Beth: Actually, we can't…
Ganon: Why not?
Amy: It's part of the game, itself.
Joelle: She can't stop until she's done…
Beth: And then she gets free passage to the doors.
OV: Driving through the night, the streetlights shine so bright, but I don't feel all right…
Ganon: What doors?
Joelle: The bonus round doors.
Ganon: What are they for?
Amy: The prizes.
Ganon: I make up the prizes!
OV: Driving through the night, the streetlights shine so bright, but I don't feel all right…
Beth: Not the bonus round prizes.
Ganon: And why not?
Amy: It's in the contract.
Bob: {appears} Hello.
Ganon: Go away! I get it!
Bob: {vanishes}
OV: Driving through the night, and it's all right…
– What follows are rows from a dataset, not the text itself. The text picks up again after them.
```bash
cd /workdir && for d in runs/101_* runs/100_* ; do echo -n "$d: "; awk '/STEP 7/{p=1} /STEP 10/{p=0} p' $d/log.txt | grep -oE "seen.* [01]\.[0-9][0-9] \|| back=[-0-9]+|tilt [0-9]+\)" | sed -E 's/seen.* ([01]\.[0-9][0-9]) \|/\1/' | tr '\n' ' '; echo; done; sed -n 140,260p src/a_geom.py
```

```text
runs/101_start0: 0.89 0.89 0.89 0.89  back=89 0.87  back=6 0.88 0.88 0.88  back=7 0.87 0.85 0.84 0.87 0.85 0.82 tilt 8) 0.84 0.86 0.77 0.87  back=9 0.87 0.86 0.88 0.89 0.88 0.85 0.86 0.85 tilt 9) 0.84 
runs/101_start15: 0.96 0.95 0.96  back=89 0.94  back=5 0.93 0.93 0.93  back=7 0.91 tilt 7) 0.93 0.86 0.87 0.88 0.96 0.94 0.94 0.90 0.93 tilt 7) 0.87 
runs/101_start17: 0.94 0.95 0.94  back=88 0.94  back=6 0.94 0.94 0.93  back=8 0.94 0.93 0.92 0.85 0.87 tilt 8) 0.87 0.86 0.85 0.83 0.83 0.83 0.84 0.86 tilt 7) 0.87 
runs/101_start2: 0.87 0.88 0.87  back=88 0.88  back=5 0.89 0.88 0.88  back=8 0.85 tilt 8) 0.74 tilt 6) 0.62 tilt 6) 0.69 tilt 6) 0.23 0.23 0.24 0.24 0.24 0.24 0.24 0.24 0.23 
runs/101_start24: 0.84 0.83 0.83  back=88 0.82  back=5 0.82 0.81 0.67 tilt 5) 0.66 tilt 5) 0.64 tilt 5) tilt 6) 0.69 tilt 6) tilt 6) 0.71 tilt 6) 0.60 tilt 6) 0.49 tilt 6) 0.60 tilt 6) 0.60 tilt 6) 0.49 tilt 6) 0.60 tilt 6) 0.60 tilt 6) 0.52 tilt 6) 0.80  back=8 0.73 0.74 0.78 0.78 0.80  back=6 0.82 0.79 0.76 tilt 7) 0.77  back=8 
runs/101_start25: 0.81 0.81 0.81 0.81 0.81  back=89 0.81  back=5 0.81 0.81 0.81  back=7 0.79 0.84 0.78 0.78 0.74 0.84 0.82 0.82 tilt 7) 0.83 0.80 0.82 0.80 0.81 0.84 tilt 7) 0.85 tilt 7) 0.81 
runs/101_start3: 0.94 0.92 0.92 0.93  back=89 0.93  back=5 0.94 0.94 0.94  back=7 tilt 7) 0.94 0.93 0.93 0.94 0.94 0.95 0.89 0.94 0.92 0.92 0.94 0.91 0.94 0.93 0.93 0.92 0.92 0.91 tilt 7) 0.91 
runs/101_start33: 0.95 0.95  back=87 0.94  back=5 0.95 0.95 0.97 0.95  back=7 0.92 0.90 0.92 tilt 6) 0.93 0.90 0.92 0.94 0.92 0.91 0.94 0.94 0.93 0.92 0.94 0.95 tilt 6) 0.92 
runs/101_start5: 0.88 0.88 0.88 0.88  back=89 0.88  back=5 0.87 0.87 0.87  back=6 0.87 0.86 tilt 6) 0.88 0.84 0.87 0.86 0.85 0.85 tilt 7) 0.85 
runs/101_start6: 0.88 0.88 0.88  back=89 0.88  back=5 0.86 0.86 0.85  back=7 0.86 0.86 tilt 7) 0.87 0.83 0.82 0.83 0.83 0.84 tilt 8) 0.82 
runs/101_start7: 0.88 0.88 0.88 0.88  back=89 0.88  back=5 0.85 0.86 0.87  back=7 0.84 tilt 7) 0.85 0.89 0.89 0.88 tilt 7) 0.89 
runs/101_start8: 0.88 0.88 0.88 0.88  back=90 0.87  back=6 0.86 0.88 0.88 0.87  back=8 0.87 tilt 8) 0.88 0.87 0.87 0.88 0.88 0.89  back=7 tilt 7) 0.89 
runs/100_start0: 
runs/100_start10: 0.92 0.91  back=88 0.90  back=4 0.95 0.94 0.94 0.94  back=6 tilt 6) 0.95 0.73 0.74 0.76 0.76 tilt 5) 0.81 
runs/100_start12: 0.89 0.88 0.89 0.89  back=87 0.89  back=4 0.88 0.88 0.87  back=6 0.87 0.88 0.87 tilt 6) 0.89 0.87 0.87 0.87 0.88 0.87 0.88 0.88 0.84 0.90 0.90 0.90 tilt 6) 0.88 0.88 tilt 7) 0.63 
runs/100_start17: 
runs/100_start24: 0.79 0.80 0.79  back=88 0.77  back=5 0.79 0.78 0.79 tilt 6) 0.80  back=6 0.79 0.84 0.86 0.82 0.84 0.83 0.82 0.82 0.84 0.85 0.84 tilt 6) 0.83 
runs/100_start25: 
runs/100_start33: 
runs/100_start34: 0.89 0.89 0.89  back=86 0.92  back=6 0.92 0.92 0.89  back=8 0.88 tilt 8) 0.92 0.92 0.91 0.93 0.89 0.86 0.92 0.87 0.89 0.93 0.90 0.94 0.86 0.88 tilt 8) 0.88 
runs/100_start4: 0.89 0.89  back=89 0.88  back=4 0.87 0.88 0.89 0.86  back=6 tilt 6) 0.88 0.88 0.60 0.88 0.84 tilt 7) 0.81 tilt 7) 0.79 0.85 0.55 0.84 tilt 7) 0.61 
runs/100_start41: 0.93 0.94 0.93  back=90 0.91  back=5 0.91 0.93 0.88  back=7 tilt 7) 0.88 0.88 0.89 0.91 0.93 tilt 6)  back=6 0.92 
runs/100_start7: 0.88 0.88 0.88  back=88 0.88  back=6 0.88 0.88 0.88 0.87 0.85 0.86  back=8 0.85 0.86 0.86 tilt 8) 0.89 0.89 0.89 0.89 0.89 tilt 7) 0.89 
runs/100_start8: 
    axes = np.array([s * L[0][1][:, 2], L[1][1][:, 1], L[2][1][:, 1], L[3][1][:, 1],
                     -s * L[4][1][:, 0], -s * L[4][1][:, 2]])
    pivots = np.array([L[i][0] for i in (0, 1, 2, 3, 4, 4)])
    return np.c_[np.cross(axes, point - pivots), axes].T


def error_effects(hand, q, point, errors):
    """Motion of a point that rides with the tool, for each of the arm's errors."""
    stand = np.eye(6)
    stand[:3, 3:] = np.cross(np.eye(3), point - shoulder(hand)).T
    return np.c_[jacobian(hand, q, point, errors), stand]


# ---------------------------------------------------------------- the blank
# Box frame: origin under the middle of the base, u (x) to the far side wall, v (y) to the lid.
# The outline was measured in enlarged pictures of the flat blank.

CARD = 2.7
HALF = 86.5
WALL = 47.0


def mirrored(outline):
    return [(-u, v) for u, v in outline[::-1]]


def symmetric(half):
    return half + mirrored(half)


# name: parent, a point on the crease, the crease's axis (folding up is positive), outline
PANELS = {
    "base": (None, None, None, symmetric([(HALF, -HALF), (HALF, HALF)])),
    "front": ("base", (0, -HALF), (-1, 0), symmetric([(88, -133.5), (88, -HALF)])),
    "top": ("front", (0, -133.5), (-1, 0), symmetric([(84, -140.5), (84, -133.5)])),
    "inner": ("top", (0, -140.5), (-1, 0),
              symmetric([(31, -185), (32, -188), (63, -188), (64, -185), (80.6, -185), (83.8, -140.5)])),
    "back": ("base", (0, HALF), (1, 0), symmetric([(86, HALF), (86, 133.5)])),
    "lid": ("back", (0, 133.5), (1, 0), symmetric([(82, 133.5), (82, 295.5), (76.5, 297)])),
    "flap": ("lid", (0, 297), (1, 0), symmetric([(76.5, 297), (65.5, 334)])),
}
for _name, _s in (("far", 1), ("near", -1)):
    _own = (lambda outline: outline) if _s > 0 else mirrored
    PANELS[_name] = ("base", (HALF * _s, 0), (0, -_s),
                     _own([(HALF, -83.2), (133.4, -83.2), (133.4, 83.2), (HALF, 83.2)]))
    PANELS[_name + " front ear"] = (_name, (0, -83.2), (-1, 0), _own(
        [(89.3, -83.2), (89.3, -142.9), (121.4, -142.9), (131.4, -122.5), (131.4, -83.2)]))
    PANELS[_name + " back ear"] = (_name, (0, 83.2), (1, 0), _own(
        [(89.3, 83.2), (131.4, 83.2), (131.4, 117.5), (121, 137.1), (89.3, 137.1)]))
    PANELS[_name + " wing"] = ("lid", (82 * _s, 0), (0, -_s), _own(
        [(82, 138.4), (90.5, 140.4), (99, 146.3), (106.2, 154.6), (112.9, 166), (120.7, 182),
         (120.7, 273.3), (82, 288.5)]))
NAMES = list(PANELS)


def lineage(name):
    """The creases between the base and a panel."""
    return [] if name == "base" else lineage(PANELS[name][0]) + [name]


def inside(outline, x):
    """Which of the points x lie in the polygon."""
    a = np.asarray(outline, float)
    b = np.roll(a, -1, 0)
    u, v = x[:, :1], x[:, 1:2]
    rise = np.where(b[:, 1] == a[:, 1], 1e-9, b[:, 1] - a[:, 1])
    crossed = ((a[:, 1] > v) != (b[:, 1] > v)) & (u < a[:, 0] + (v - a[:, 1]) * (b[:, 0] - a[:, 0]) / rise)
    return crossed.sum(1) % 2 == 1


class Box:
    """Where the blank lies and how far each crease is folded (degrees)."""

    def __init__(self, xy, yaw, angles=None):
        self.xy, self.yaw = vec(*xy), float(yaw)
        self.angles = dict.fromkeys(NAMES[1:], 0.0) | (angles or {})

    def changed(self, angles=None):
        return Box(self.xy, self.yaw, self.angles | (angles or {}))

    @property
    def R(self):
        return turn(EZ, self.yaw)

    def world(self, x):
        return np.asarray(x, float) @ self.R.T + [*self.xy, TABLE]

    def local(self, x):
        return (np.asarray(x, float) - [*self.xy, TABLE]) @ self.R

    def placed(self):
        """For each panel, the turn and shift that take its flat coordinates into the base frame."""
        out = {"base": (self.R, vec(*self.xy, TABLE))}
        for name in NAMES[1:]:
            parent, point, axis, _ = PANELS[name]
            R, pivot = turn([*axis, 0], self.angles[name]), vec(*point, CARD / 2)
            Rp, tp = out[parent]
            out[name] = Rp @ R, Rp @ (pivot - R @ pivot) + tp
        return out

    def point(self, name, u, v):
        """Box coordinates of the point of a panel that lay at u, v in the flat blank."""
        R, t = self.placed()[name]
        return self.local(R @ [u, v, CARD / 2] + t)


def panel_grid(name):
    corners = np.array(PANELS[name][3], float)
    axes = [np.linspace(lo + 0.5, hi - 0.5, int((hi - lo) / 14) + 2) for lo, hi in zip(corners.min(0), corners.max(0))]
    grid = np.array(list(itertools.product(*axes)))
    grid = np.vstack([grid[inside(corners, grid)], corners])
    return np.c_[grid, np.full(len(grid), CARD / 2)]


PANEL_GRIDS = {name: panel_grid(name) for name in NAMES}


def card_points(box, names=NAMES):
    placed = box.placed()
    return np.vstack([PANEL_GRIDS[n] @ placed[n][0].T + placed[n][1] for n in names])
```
SFX: DING-A-LING-A-LING!!!!
Sharp: Bravo! Bravo!
Flat: That was great!
Sharp: But we must be going now…
Flat: Good-bye!
The two poes disappear and OV shimmers. She reappears near the PRIZE DOORS.
Ganon: CRAP!
Contestants: {Cheer}
Ganon: {grumbles} Choose a door.
OV: Eenie, meenie, minee, moe…
Ganon: Just choose one!
OV: FINE! Number three, please.
Ganon: Tell her what she's won, Johnny!
Johnny: She has won a package of double AA batteries!
Ganon: NOOO!
Rest: YES!
Audience: BOOO!
OV hold up her prize with a grin, shoving it into the back of her remote control. Quickly, she presses pause. Walking around, she moves things, and then returns back to her spot beside Draken and Sheik.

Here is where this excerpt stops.